The probe has focused on a July 25 telephone call in which Trump asked Ukrainian President Volodymyr Zelenskiy to open an investigation into Biden and his son Hunter, and into a discredited theory promoted by Trump and his allies that Ukraine, not Russia, meddled in the 2016 election.

Hunter Biden joined the board of Ukrainian energy company Burisma while his father was vice president. Trump has accused the Bidens of corruption. They have denied wrongdoing and the allegations have not been substantiated.

Democrats also have accused Trump of abusing his power by withholding $391 million in security aid to Ukraine - a vulnerable U.S. ally facing Russian aggression - and holding back a coveted White House meeting with Zelenskiy as leverage to pressure Kiev into investigating the Bidens.
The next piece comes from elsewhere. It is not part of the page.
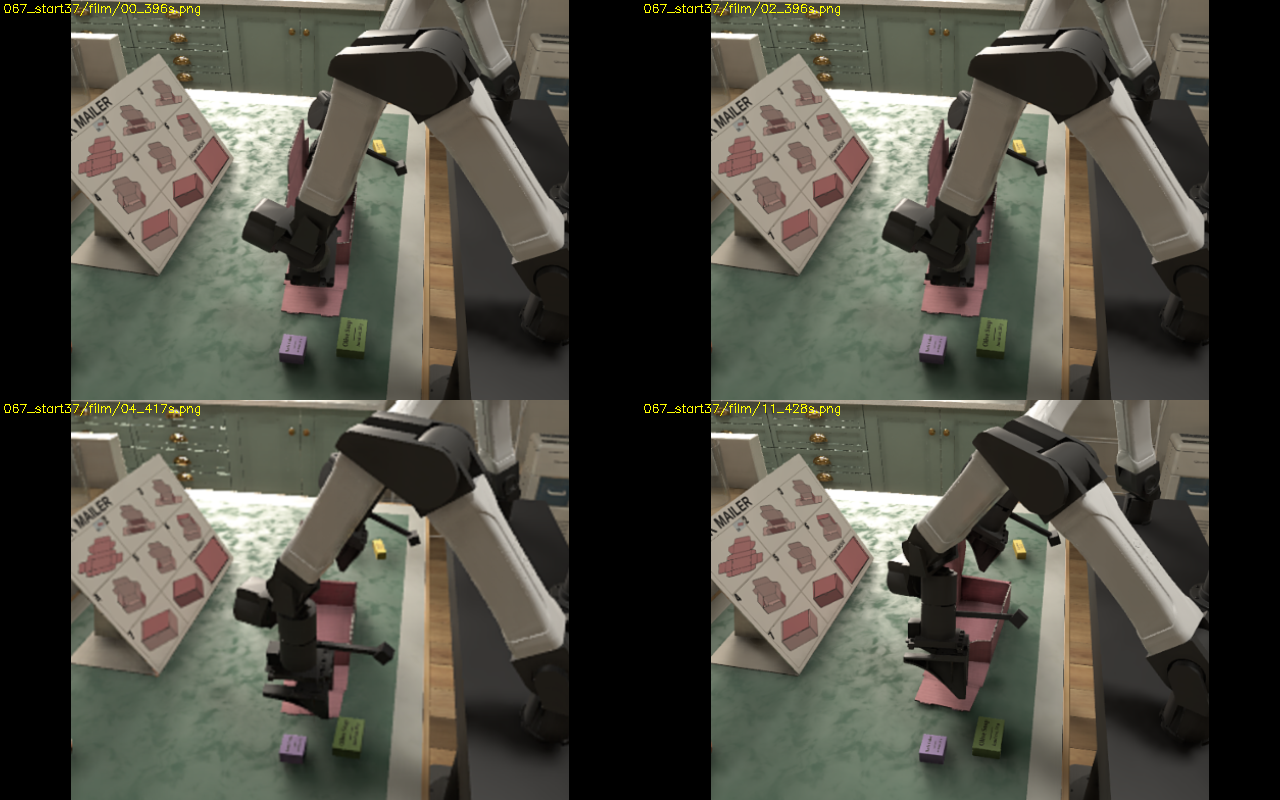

The Judiciary Committee will hold a public hearing on Monday. Republicans have also called for a full day of proceedings to examine their own evidence, including a 110-page report saying the inquiry had found no evidence of an impeachable offense.

They have presented their own list of requested witnesses, including Hunter Biden and the anonymous whistleblower whose complaint sparked the impeachment inquiry. Nadler is considered unlikely to call them to testify.

Trump is the fourth U.S. president to face impeachment proceedings. None were removed from office, although Richard Nixon resigned as he faced almost certain impeachment in 1974 over the Watergate scandal.